Extremely conductive, stronger than steel and lighter than aluminum – these are only a few of the amazing properties of carbon nanotubes. An innovative method now enables the "miracle material" to be processed on an industrial scale.
Ever since they were first discovered in 1991, carbon nanotubes (CNTs) have inspired the imagination of scientists and entrepreneurs alike. They are extremely conductive, robust and lightweight. While it is meanwhile no longer difficult to manufacture nanotubes as a raw material, there are still hardly any finished products, for the material has a serious drawback: CNTs do not bind readily with other materials and stubbornly resist incorporation in the majority of production processes.
Engineers at the Fraunhofer Technology Development Group TEG in Stuttgart have at last devised a method that enables the eccentric material to be processed at low cost. Industrial mass production is possible at last. Among the first products to contain semi-finished CNT products from the TEG are the Völkl DNX tennis racquets. They have proved an outstanding success: the original plan was to manufacture 90,000 racquets, but they are selling so fast that production will probably be ramped up. "Carbon nanotubes are used to reinforce the frame at the points subjected to the greatest stress and improve the racquet's ability to absorb shocks", explains project manager Ivica Kolaric.
Kolaric and his team at the Stuttgart CNT applications laboratory are currently producing their semi-finished CNT products in paper form. The sheets look like black art paper and cost just a few euros per square meter. "We are not tied to any particular shape, though", stresses Kolaric. The CNT composite system can be mixed with many different materials and combines just as easily with plastics as with textiles. Reinforced tennis racquets are only one of many potential applications.

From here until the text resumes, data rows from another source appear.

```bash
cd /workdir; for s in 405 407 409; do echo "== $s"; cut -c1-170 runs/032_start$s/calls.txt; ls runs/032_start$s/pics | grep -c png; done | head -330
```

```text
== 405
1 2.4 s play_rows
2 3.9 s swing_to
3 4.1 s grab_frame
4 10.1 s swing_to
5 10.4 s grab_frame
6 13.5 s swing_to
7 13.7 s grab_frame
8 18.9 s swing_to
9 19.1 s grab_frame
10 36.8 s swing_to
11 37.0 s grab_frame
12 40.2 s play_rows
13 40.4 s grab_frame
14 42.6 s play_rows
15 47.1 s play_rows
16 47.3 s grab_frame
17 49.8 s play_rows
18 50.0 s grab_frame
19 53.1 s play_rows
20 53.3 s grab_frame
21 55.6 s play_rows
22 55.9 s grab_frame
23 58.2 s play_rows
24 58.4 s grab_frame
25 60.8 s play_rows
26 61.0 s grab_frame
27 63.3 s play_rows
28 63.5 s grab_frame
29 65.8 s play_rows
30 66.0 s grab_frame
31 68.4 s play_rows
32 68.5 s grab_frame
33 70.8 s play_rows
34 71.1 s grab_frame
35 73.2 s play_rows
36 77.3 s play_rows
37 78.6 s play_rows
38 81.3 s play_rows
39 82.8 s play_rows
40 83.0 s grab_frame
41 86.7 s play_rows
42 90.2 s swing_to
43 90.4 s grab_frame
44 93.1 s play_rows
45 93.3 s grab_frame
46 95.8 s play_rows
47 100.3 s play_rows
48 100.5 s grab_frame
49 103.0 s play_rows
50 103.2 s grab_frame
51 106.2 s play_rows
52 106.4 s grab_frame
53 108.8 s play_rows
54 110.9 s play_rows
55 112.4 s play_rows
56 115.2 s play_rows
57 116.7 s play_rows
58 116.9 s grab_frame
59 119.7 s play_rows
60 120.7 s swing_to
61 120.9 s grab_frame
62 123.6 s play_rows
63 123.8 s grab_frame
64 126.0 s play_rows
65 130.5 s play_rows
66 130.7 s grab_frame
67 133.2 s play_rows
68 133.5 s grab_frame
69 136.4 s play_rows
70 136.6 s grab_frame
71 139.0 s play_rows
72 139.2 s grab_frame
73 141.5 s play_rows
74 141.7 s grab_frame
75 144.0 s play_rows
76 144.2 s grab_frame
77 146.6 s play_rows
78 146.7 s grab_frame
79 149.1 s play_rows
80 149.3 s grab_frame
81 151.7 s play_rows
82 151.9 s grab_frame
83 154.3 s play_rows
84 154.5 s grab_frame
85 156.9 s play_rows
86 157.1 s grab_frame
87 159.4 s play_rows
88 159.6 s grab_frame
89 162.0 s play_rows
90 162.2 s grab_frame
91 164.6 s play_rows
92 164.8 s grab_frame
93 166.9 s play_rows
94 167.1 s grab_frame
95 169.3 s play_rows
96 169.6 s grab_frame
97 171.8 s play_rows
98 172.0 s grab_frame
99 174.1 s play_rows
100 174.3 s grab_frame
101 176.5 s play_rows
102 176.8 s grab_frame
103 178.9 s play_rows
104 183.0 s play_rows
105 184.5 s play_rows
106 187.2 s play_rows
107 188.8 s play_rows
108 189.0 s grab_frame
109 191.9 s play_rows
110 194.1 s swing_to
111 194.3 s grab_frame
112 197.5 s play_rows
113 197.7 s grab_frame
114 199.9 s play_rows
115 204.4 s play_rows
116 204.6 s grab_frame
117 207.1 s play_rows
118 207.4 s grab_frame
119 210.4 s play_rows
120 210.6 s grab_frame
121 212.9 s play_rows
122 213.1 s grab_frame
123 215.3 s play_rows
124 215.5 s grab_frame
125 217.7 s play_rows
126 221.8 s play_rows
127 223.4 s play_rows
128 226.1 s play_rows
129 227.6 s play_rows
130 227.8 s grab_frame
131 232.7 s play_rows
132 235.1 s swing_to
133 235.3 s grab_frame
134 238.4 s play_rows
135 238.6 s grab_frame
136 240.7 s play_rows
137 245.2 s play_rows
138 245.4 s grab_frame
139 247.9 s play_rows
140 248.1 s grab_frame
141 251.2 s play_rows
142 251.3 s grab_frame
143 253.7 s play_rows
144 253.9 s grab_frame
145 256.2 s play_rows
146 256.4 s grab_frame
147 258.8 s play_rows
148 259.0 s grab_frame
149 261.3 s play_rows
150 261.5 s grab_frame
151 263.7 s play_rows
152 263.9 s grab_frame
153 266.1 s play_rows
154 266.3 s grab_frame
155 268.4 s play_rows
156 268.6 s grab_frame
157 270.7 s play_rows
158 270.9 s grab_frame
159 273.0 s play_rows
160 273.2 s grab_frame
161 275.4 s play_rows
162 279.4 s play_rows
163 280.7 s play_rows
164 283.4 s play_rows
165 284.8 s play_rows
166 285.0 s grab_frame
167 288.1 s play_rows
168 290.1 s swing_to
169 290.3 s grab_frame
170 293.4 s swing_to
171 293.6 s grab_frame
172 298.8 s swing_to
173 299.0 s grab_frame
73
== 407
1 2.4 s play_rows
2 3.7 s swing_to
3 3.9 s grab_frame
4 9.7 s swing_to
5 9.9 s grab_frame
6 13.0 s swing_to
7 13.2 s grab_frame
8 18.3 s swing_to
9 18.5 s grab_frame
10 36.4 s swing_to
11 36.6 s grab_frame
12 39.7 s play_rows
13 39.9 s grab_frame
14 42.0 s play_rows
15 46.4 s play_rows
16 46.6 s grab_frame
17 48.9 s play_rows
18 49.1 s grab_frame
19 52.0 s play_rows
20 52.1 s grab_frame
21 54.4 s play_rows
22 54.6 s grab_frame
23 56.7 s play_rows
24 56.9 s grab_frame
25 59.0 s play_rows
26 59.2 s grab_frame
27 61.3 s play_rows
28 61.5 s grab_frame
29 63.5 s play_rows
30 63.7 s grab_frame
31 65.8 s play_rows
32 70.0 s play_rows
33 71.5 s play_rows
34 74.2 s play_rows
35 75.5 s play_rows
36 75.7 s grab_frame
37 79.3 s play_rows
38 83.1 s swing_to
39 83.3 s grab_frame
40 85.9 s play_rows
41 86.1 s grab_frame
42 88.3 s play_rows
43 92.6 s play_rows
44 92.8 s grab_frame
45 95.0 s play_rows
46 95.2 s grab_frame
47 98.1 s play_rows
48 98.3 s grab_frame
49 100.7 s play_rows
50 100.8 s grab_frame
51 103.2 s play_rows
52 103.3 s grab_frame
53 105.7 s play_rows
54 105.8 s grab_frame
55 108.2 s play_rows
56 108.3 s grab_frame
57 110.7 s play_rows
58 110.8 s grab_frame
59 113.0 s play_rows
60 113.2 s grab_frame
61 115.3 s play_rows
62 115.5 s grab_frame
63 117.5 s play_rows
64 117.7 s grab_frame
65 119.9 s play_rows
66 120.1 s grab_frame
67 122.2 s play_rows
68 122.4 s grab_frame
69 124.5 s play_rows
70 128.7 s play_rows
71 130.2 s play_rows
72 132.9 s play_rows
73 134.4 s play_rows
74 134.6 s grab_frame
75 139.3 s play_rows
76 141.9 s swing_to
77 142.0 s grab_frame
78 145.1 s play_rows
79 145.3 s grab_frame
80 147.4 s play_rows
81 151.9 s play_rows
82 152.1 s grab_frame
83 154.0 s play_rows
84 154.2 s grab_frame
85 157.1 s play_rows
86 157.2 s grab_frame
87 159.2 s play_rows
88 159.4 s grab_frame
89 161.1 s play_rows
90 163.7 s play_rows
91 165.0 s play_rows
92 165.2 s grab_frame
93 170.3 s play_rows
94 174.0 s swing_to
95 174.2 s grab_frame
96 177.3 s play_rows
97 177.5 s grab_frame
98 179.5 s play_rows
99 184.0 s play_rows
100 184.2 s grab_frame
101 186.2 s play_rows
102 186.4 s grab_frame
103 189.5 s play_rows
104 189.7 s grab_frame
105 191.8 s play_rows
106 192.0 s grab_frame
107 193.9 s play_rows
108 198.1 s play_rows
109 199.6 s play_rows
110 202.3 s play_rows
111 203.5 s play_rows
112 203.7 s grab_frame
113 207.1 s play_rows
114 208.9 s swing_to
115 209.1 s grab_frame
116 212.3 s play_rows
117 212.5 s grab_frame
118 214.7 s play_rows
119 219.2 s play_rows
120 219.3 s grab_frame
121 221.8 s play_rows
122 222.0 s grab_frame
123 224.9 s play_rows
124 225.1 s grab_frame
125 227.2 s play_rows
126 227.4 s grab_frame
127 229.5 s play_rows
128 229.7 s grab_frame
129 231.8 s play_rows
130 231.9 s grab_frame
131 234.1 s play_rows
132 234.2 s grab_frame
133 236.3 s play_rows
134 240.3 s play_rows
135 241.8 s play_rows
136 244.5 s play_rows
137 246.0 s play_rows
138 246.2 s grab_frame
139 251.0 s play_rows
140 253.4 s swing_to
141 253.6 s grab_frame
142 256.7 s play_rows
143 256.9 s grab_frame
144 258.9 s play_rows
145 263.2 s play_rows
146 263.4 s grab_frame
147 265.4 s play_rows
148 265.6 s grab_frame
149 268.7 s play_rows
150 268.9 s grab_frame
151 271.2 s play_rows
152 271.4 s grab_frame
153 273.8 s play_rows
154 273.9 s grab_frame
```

The researcher believes that the greatest potential for creating new products at the present time lies in harnessing the electrical properties of nanotubes to generate heat. The material is not only extremely light and robust, but can also very efficiently heat up surfaces of any size. In their various experimental applications for CNTs, the Stuttgart engineers have embedded them in kidney belts or used them to de-ice mirrors, achieving a high degree of efficiency. "The potential applications are virtually unlimited – they range from electric blankets and heatable aircraft wings that no longer ice up, through to wallpaper heating for cold walls", claims Kolaric.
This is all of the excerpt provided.